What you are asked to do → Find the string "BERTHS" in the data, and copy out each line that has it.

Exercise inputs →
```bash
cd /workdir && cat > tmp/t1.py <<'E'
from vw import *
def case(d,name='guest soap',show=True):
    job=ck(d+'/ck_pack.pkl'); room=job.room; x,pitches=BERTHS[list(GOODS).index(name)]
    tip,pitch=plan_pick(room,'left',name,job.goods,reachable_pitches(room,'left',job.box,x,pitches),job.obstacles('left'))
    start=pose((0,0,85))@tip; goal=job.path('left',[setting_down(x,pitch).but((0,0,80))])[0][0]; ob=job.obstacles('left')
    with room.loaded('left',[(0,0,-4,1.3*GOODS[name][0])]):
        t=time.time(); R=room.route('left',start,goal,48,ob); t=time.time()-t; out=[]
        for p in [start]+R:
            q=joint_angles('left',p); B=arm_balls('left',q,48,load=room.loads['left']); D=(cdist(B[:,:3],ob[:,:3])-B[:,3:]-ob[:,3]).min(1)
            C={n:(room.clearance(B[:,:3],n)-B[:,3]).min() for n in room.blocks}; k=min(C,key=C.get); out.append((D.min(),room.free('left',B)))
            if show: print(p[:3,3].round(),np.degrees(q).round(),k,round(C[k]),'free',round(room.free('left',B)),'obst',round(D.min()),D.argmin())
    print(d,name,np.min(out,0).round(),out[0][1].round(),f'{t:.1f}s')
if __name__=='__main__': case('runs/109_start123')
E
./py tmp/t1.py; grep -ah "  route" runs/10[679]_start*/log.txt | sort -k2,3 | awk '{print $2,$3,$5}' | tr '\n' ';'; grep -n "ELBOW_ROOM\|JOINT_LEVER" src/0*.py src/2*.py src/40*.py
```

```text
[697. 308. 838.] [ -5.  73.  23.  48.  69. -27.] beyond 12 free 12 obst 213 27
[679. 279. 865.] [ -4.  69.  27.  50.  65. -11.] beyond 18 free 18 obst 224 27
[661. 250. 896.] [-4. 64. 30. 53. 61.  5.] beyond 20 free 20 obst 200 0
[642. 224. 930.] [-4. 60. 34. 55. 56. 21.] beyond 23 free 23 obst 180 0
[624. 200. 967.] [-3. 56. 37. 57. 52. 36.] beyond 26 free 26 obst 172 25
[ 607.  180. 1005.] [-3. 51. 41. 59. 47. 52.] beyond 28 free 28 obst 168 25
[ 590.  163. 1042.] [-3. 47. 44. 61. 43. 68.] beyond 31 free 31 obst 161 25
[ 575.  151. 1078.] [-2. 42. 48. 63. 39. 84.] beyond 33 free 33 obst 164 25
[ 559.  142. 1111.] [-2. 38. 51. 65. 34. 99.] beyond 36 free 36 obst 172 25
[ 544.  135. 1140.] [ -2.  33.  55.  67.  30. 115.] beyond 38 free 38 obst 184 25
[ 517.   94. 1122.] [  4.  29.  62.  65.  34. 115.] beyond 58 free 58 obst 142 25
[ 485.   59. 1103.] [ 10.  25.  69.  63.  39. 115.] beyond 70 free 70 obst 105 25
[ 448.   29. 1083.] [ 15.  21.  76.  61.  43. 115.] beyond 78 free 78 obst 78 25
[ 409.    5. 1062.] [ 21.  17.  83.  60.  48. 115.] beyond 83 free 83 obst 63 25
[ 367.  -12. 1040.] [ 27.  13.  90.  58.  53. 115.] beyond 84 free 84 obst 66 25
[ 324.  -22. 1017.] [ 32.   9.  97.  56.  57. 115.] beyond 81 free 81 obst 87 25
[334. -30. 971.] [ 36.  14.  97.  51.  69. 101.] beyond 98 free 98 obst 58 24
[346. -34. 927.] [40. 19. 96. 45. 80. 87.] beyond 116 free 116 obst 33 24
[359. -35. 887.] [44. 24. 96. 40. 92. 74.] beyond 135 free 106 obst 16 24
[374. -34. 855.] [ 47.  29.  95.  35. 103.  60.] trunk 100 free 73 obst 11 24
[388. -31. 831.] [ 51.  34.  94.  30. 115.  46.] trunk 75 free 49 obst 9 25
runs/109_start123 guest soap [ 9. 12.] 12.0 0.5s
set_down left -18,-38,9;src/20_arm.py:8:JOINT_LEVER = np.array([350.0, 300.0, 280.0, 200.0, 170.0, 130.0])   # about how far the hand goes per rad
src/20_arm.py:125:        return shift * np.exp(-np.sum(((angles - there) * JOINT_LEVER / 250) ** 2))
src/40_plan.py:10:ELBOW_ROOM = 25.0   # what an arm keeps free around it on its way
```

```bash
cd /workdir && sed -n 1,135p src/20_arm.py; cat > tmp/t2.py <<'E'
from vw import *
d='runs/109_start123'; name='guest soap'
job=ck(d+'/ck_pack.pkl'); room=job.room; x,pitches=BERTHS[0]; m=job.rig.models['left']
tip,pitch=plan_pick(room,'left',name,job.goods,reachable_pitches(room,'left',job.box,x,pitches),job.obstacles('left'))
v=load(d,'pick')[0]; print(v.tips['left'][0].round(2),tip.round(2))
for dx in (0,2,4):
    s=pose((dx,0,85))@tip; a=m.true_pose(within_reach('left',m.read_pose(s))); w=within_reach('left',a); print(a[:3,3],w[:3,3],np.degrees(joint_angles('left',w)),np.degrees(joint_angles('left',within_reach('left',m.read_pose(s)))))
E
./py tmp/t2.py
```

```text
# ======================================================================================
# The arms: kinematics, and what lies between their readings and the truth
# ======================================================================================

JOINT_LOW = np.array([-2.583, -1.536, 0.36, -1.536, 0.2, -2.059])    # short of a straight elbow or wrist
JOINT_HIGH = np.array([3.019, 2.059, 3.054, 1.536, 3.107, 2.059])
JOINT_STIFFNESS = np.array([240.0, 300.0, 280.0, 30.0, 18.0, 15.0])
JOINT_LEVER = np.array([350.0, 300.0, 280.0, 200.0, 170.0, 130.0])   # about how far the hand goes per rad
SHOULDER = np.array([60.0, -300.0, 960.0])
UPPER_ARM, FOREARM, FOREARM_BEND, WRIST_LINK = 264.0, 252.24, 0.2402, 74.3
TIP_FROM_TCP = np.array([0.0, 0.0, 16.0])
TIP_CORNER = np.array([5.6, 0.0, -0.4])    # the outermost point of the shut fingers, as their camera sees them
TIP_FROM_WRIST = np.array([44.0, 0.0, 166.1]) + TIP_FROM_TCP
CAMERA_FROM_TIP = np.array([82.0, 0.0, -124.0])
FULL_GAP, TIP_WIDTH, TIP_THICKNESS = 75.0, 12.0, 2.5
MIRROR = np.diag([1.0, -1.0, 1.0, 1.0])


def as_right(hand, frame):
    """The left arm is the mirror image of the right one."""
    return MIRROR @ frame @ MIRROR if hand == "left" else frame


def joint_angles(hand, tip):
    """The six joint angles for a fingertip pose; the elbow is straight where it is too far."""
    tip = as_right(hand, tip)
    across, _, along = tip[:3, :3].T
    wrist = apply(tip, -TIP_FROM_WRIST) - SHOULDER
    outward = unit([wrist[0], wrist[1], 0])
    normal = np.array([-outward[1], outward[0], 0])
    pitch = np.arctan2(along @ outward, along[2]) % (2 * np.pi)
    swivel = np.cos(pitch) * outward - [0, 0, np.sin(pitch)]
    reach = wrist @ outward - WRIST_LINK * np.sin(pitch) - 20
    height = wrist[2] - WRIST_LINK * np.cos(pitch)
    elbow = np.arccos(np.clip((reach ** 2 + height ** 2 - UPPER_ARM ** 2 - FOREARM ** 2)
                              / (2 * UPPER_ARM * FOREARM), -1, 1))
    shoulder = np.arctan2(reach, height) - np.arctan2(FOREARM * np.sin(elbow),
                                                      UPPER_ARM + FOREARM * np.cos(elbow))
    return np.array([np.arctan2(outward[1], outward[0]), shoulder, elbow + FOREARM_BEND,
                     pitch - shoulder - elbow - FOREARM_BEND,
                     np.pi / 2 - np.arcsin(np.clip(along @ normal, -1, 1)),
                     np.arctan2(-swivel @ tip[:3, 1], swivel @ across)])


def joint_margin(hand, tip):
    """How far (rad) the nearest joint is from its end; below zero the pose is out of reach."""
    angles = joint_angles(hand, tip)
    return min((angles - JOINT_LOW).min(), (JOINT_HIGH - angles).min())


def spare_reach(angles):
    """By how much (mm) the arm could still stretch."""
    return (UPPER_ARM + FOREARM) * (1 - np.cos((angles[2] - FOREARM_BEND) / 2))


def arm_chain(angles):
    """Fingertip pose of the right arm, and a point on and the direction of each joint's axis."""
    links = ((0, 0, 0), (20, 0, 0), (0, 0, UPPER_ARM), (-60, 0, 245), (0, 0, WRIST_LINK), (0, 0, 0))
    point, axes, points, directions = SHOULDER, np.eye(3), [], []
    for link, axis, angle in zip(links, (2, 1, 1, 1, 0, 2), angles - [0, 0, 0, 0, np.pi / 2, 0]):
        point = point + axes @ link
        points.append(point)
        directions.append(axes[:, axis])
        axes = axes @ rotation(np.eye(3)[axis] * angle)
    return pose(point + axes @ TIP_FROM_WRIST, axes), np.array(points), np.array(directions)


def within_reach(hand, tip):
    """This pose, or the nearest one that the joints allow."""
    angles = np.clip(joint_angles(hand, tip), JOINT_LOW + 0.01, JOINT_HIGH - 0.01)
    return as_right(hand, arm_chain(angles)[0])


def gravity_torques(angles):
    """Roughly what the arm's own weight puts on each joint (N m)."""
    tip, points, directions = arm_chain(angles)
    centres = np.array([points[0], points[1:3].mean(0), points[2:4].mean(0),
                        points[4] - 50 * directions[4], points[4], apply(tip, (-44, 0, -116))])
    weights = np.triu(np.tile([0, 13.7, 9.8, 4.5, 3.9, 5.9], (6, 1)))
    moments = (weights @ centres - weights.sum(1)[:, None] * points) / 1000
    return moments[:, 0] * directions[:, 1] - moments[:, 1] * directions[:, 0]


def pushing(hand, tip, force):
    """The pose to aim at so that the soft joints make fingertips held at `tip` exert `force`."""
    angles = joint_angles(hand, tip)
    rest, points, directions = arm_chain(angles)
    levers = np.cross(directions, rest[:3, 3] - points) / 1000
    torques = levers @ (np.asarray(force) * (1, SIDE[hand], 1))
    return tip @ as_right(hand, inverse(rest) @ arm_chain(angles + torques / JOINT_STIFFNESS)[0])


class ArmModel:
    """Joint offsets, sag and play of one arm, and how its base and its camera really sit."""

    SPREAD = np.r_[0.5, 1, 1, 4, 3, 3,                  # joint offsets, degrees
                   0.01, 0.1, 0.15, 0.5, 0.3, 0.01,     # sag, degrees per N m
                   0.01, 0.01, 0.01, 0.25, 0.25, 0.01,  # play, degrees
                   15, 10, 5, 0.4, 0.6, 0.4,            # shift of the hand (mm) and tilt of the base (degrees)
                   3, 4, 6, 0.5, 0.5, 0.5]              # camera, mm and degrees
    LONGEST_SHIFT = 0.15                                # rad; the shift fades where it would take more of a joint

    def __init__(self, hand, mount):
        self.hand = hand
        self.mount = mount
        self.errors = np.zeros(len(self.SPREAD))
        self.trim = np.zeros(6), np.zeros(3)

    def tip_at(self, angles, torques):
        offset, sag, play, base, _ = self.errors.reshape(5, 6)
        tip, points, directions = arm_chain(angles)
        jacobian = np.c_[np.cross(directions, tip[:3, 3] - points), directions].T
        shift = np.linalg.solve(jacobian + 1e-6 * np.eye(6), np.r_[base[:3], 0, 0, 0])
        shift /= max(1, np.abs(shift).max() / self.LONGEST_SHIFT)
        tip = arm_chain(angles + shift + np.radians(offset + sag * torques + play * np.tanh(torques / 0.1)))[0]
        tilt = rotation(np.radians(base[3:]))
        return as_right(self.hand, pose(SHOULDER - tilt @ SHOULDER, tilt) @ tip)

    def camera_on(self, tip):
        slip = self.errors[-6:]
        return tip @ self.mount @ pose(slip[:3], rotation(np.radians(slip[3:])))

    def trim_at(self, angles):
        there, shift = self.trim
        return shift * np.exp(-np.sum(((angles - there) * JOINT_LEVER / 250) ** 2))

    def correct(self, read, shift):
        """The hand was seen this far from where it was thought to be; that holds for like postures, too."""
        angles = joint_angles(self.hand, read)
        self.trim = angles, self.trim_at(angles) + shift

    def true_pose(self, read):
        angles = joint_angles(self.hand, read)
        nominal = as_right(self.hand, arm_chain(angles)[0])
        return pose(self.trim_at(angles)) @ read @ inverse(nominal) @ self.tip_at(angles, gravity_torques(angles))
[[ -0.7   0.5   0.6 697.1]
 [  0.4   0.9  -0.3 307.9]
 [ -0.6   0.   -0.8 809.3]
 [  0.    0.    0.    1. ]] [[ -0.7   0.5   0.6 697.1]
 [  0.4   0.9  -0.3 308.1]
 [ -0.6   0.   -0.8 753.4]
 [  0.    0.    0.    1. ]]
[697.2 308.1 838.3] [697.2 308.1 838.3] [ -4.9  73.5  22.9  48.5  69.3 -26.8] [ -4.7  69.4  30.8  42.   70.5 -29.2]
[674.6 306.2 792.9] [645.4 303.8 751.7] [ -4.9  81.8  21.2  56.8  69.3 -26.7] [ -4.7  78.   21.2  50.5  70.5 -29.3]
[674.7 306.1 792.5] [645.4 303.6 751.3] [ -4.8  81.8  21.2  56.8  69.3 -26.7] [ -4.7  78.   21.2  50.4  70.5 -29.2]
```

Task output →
    job=ck(d+'/ck_pack.pkl'); room=job.room; x,pitches=BERTHS[list(GOODS).index(name)]
job=ck(d+'/ck_pack.pkl'); room=job.room; x,pitches=BERTHS[0]; m=job.rig.models['left']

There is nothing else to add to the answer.